Decent News for May

Create-Decent-App 2.0 Released


We've released Create-Decent-App 2.0, which is a project source code generator for local-LLM-based web apps. I say "we", but "we" is "me" right now. The Royal We, perhaps.

If you know how to write React-based web apps already, the tool will be very simple for you. Just run `npx create-decent-app` from the command line, answer a few prompts, and you'll have a web app running locally in 30 seconds with zero-cost LLM functionality. This isn't vibe-coding. The app that is generated is starting source code. You can edit the generated source the old-fashioned way.

There are quite a few improvements in 2.0, like the new DecentBar, and smarter division between imported dependencies and inlined source. For more info see my blog post

Fledgling Community on Our Discord Server

We've got a handful of people hanging out on our Discord Server now. You can see some "developer diary"-style posts from myself and Syntax, who is making a really cool app. You're quite welcome to join us.

Invite link to Decent Apps Discord server

Food for Thought - Privacy as a Charter

Hoai Huong Tran is helping Decent Apps with her product management knowledge. She sent me this article today that I found interesting.

Article: Nobel laureate Joseph Stiglitz says Elon Musk and Mark Zuckerberg lack moral values : Apple offers an ethical alternative

Is Apple so morally wonderful? We could argue about that. But the more important point is that there is room in a commercial marketplace for some players to compete on privacy, security, and not being evil.

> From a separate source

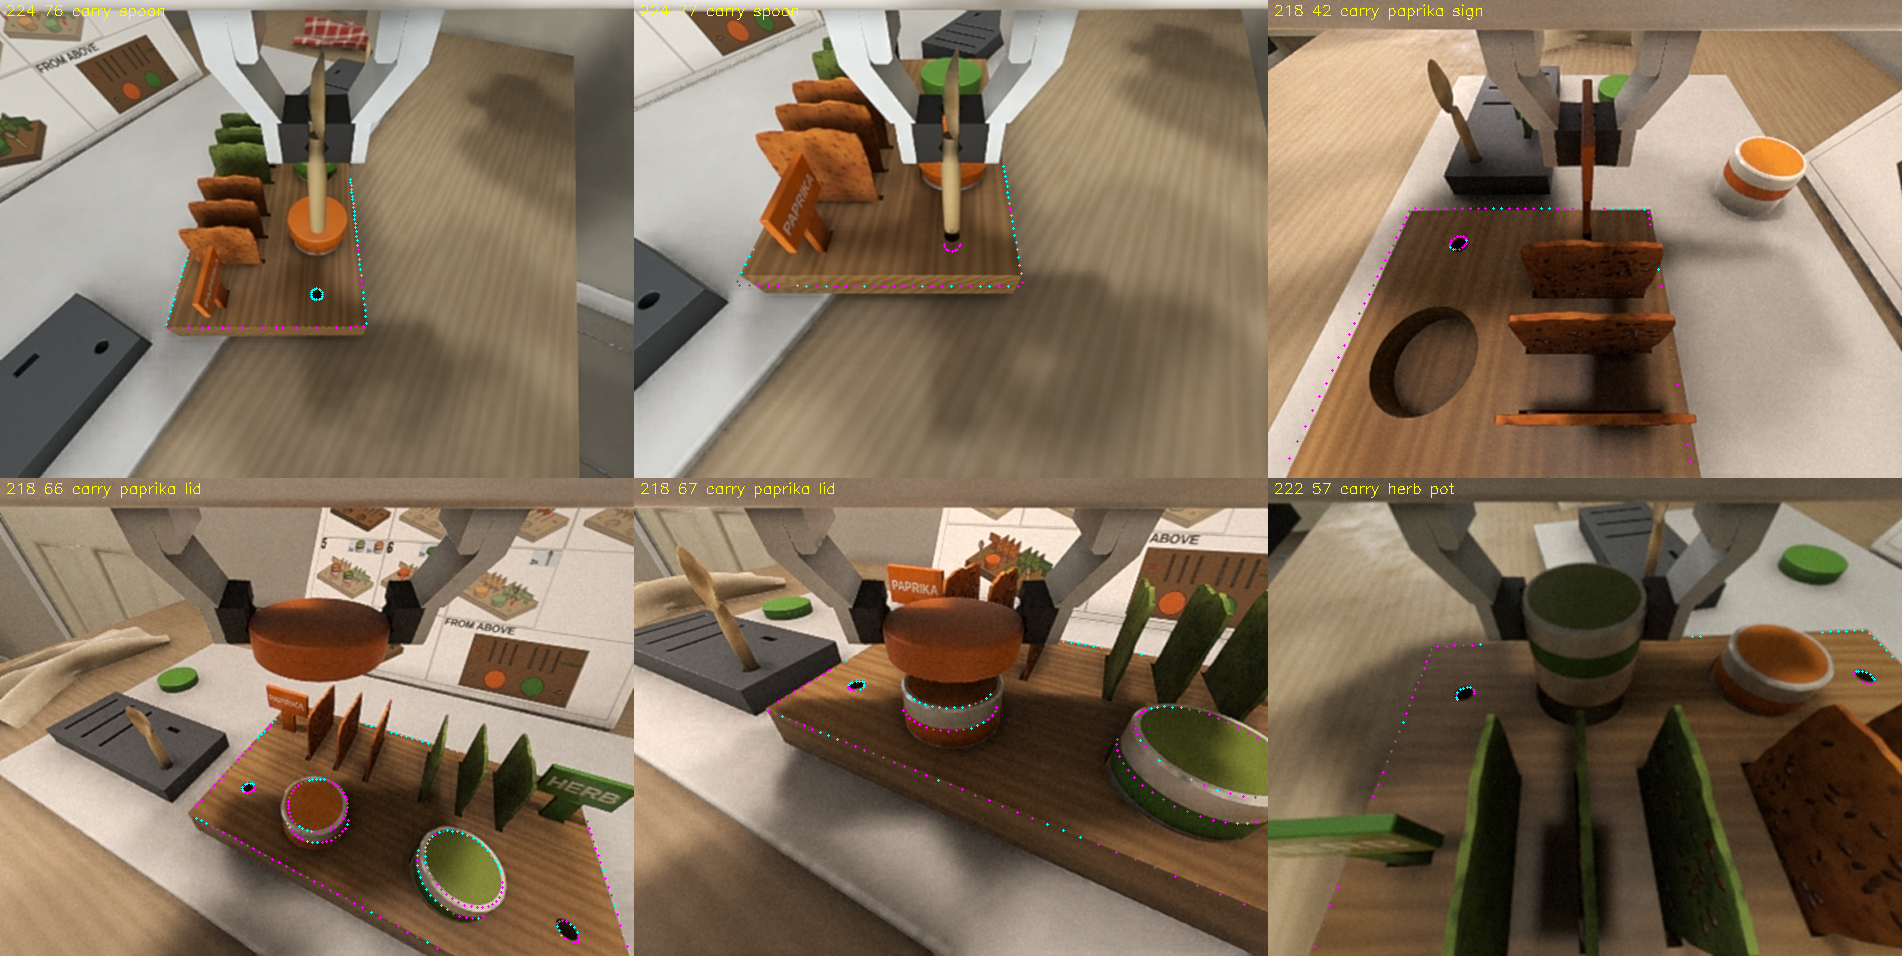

Another way of looking at the situation: what really stopped Apple from turning over user data to the FBI in 2016?  Or opposing the UK government this year when asked to add a backdoor to iCloud?

Because Apple had defined itself to its users in a certain way, they could not break their own privacy charter without losing goodwill and customers.

I can think of another company that failed to live up to its own definition this year - Mozilla. Things haven't gone well for them.

With Decent Apps, I'm aiming for an architecture that bakes in the privacy promise rather than asking for users to trust me, a company, or the people associated with it. At the heart of Decent Apps is the idea that it's your data - not mine.

More Coming

I'm busy putting together the Decent Partner Service, which will provide deploy/promote/rollback for developers that want to host their apps from our website. We need some platform-as-a-service (PaaS) features like this to support app developers.